La croisade des enfants
de Florina Ilis

critiqué par Jfp, le 16 août 2015
(La Selle en Hermoy (Loiret) - 76 ans)


La note:  étoiles
un train (vraiment) pas comme les autres
Une plongée dans la Roumanie de l'après Ceausescu, ses nouveaux riches, ses nouveaux pauvres, sa pègre, ses enfants des rues en attente d'exil. Un pays en perdition, comme il en existe tant d'autres aujourd'hui. Florina Illis nous entraîne dans une épopée tragi-comique, à la suite d'une troupe de collégiens en partance vers une classe de mer, quelque part au bord de la Mer Noire. Le train spécial qui les emmène avec leurs professeurs va être pris d'assaut par les enfants eux-mêmes, habilement conseillés par Calman, un enfant des rues qui a réussi à se joindre au convoi. La promenade tourne à la farce, puis à la tragédie lorsque surviennent des morts pas toujours accidentelles. Le désarroi est tel dans l'administration ferroviaire et supra-ferroviaire que tout le trafic vers Bucarest est stoppé, puis de proche en proche le fonctionnement du pays tout entier dès lors que la panique s'empare des rouages de l'état à la faveur des allégations mensongères des médias sur une prétendue "croisade des enfants". De nombreux personnages s'agitent autour du "train des enfants", vont les rejoindre, s'en échapper, s'en emparer au fil de ces 500 pages d'une écriture dense et raffinée. Le parti pris de l'auteure, réincarnation tardive du "Nouveau Roman", de passer d'une phrase à l'autre sans ponctuation, d'enchaîner chaque paragraphe sur le dernier mot du précédent, peut sembler totalement artificiel. Il a cependant le mérite de plonger le lecteur dans un monde étrangement décalé, et de toujours porter l'attention vers ce qui va se passer: à chaque paragraphe achevé, à chaque page tournée, on se demande comment tout cela va finir. Polar ? Essai socio-politique ? Poème lyrique à la Cervantès ? Un peu tout cela mais à coup sûr... un chef-d'œuvre !
L'Ordre de l'Innocence 8 étoiles

Le premier mot qui me vient à l’esprit pour qualifier La croisade des enfants est : impressionnant. C’est en effet une véritable fresque que Florina Ilis peint dans ce roman, embrassant, aussi largement que possible, toutes les facettes de la société roumaine contemporaine. Pour y parvenir elle a utilisé avec une maîtrise, assez vertigineuse je dois dire, la technique du roman choral : des dizaines et des dizaines de personnages irriguent de leur chair le récit, y compris ceux paraissant les plus secondaires. Un des premiers paragraphes du livre, assimilant les destins humains à des mouvements de particules faussement aléatoires, semble livrer d’ailleurs le principe même de cette narration où à la fin chaque élément s’emboîte les uns aux autres, formant un tout indissociable, comme un boléro de Ravel.
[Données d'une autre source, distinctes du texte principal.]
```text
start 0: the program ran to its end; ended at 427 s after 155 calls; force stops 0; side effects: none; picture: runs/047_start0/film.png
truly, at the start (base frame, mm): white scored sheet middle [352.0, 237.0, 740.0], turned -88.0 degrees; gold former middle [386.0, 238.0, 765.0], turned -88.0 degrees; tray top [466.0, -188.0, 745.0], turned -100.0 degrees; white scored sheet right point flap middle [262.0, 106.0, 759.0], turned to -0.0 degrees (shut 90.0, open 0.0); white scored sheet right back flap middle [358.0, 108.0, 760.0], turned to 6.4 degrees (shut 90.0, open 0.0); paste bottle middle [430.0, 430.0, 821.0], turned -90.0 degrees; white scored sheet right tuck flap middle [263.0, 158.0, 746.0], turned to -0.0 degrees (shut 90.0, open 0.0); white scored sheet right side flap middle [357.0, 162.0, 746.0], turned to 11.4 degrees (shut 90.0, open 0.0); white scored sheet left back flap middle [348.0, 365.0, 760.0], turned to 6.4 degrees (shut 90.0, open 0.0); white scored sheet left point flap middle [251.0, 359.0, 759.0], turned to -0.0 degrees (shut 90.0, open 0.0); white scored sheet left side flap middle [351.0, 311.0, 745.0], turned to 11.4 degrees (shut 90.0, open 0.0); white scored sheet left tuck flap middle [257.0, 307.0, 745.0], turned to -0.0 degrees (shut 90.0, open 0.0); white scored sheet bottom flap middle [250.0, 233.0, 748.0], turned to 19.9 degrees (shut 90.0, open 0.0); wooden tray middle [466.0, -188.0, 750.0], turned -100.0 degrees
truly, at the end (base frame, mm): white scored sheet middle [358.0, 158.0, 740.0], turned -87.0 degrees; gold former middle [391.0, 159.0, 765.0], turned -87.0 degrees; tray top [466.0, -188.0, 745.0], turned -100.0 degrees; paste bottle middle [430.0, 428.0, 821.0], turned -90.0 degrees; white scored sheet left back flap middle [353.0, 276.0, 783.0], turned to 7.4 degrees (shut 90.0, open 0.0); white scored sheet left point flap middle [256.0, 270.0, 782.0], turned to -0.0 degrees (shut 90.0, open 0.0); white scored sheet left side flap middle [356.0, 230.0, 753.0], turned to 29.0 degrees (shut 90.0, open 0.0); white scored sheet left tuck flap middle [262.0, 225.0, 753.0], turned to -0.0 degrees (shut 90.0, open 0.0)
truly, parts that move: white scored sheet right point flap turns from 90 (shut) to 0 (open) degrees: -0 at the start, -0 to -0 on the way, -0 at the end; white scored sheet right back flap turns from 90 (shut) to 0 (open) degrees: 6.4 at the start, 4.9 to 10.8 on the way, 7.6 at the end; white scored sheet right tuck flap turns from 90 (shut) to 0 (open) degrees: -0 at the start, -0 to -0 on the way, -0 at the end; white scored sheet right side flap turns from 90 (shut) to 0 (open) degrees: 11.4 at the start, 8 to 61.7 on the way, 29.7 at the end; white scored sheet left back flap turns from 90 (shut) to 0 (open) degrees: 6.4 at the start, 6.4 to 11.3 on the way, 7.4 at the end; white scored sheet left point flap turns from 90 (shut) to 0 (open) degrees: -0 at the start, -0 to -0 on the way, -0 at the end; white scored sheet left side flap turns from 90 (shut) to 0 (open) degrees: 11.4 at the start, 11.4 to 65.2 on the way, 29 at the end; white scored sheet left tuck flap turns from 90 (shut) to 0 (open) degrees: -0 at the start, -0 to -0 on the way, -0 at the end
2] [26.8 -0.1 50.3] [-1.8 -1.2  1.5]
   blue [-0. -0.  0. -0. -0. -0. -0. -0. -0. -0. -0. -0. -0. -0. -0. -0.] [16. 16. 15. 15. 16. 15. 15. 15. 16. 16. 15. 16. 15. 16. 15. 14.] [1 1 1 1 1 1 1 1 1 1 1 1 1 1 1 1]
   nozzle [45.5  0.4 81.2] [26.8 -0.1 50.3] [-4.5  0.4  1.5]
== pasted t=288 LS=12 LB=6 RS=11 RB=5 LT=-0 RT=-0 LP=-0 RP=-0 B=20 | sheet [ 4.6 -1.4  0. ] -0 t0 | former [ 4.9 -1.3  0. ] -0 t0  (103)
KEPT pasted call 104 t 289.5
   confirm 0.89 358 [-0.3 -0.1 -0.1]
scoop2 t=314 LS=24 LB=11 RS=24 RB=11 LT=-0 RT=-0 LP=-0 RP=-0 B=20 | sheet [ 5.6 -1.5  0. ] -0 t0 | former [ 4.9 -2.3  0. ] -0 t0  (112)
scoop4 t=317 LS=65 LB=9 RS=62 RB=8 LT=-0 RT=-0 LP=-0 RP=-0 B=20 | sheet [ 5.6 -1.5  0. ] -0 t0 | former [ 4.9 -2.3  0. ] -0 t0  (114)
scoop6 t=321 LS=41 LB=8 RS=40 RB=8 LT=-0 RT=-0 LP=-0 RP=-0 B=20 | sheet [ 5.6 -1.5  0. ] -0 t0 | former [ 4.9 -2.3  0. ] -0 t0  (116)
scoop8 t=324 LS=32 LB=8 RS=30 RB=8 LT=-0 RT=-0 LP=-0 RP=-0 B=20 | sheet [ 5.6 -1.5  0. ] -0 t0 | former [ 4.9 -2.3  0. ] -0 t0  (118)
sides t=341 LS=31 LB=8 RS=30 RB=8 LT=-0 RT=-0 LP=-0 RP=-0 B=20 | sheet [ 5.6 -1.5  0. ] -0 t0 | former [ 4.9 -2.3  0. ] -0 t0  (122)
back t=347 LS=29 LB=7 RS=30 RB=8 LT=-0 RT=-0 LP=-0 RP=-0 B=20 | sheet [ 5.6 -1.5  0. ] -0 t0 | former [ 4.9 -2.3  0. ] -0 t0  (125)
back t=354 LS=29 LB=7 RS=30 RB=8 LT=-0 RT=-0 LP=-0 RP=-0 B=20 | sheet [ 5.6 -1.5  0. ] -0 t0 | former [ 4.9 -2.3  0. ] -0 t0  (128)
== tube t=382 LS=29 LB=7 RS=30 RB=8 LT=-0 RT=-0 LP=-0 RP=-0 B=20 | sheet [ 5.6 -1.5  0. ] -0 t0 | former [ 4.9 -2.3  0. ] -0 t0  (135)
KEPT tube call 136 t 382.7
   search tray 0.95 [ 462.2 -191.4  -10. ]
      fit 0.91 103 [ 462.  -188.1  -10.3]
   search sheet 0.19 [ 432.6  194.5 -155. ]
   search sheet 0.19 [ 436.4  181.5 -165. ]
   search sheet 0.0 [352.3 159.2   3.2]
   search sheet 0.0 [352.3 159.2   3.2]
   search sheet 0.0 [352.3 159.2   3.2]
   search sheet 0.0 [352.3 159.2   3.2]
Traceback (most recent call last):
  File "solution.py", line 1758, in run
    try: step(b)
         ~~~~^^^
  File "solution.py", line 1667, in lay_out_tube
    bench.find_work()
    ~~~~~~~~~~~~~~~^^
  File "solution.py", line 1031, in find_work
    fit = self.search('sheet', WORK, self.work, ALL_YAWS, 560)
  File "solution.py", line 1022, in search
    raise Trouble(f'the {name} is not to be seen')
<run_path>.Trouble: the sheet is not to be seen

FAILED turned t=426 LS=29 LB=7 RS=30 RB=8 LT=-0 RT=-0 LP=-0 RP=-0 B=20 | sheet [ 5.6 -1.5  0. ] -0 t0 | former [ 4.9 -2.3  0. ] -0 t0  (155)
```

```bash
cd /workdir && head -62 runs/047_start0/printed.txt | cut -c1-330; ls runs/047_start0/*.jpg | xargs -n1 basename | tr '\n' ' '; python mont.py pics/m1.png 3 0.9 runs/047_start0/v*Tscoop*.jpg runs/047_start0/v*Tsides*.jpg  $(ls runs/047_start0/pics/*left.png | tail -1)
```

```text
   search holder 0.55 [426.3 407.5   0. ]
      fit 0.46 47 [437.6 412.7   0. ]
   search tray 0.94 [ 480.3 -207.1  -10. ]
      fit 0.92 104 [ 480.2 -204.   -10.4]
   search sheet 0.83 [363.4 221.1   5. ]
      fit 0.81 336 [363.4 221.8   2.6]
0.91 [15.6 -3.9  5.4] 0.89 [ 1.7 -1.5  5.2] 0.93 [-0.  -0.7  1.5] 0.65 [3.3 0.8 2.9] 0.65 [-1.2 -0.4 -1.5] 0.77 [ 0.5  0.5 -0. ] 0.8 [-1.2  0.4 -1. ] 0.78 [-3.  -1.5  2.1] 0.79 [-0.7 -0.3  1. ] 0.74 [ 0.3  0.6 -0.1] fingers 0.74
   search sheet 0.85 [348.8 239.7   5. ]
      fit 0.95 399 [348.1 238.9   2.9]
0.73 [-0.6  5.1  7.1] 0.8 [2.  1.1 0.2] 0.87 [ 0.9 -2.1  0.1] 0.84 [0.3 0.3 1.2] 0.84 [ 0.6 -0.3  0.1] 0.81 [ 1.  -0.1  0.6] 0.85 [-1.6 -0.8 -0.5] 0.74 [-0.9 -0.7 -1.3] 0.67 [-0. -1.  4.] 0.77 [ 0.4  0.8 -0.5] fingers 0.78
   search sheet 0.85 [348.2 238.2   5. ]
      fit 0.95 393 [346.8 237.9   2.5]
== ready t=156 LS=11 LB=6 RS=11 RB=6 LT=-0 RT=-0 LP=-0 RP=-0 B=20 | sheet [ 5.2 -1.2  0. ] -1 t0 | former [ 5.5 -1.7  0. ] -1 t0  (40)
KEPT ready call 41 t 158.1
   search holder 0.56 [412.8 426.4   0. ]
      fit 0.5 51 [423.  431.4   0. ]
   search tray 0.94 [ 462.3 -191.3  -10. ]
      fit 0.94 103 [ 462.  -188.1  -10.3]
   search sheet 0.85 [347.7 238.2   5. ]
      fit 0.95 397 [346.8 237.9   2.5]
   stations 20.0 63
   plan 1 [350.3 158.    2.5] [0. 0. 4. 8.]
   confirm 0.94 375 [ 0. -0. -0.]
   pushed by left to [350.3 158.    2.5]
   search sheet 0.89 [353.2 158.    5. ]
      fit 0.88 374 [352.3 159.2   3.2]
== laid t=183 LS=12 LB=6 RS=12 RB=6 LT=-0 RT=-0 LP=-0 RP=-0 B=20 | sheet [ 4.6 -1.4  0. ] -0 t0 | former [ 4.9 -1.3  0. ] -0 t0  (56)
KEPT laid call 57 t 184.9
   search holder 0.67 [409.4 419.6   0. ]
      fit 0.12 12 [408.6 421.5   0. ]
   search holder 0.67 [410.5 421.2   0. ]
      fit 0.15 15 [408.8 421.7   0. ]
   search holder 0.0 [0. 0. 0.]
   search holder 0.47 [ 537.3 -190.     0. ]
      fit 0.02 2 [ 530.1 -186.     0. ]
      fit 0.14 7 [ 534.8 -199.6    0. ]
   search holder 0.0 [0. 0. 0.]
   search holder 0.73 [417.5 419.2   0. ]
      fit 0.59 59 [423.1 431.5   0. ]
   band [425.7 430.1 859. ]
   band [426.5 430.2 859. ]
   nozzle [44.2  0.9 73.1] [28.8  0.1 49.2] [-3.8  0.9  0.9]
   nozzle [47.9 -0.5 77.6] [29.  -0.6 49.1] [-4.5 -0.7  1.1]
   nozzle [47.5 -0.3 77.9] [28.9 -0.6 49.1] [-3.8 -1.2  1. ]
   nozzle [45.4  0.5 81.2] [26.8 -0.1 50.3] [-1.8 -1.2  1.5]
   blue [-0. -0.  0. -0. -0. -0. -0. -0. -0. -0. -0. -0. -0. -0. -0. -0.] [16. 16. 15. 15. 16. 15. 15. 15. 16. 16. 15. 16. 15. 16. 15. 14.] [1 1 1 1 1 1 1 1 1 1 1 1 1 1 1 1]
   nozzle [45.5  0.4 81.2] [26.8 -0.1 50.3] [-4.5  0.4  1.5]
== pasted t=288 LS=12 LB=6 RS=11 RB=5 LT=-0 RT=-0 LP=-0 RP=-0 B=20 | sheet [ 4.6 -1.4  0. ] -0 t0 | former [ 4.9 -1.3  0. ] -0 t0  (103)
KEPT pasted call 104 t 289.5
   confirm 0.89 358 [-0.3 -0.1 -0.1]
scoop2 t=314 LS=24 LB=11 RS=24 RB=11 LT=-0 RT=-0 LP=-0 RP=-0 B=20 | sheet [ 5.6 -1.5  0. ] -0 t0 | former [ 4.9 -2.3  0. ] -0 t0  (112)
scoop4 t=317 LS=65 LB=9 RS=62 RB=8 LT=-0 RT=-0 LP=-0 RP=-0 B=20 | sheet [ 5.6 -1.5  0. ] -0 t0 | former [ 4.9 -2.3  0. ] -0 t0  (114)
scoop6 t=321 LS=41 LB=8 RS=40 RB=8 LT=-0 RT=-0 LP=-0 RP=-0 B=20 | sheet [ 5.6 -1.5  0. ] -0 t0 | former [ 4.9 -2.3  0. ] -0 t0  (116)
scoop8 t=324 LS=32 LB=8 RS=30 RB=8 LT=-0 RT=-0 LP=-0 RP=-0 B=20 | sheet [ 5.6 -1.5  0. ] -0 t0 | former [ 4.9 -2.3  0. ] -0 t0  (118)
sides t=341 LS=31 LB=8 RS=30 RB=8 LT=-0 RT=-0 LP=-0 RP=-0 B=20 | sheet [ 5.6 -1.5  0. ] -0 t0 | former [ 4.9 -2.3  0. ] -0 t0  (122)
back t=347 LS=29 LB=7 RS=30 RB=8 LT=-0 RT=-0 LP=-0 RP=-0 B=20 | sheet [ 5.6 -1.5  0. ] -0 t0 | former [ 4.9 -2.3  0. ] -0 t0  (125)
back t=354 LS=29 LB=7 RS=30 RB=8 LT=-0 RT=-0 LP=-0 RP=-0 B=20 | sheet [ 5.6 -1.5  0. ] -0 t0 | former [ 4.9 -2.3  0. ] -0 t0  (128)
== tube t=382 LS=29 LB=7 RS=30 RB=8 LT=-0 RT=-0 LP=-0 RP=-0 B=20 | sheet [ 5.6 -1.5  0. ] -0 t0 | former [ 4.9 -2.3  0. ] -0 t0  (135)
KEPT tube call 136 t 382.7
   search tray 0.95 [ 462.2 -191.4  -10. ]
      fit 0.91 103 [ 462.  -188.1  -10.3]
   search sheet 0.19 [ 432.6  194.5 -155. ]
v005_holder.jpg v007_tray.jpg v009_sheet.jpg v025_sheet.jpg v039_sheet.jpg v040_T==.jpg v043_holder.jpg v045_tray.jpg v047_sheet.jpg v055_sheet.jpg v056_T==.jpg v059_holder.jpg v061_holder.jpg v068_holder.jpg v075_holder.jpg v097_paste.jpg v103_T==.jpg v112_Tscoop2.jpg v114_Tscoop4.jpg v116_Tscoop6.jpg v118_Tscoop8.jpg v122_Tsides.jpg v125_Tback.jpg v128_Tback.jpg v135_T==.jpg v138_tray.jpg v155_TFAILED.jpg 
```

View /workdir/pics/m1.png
Florina Ilis n’en reste pas à une simple chronique sociale. Elle fait de La croisade des enfants un conte mystique, en lui intégrant des éléments magiques, quasi-religieux (le pèlerinage de Irina de Moinesti, la sorcellerie de Angelica de Fernetari…), méthode habile qui rend inutile la protestation du lecteur sourcilleux devant la péripétie centrale, qui est le détournement du train par les enfants. Pour le reste il est difficile de prendre en faute l’auteure roumaine sur la crédibilité, car son décor romanesque colle éminemment, presque de façon documentaire, à la réalité de la Roumanie du vingt-et-unième siècle.

Pour arriver à brasser autant de thématiques (l’influence des médias, l’enfance, la politique, la situation des tziganes…), à manier tour à tour la gravité et une certaine forme de burlesque, à prendre le parti d’une forme pour le moins risquée consistant à remplacer les points par des virgules, sans s’y perdre, il faut du talent indéniablement à Florina Ilis, et La croisade des enfants le démontre amplement.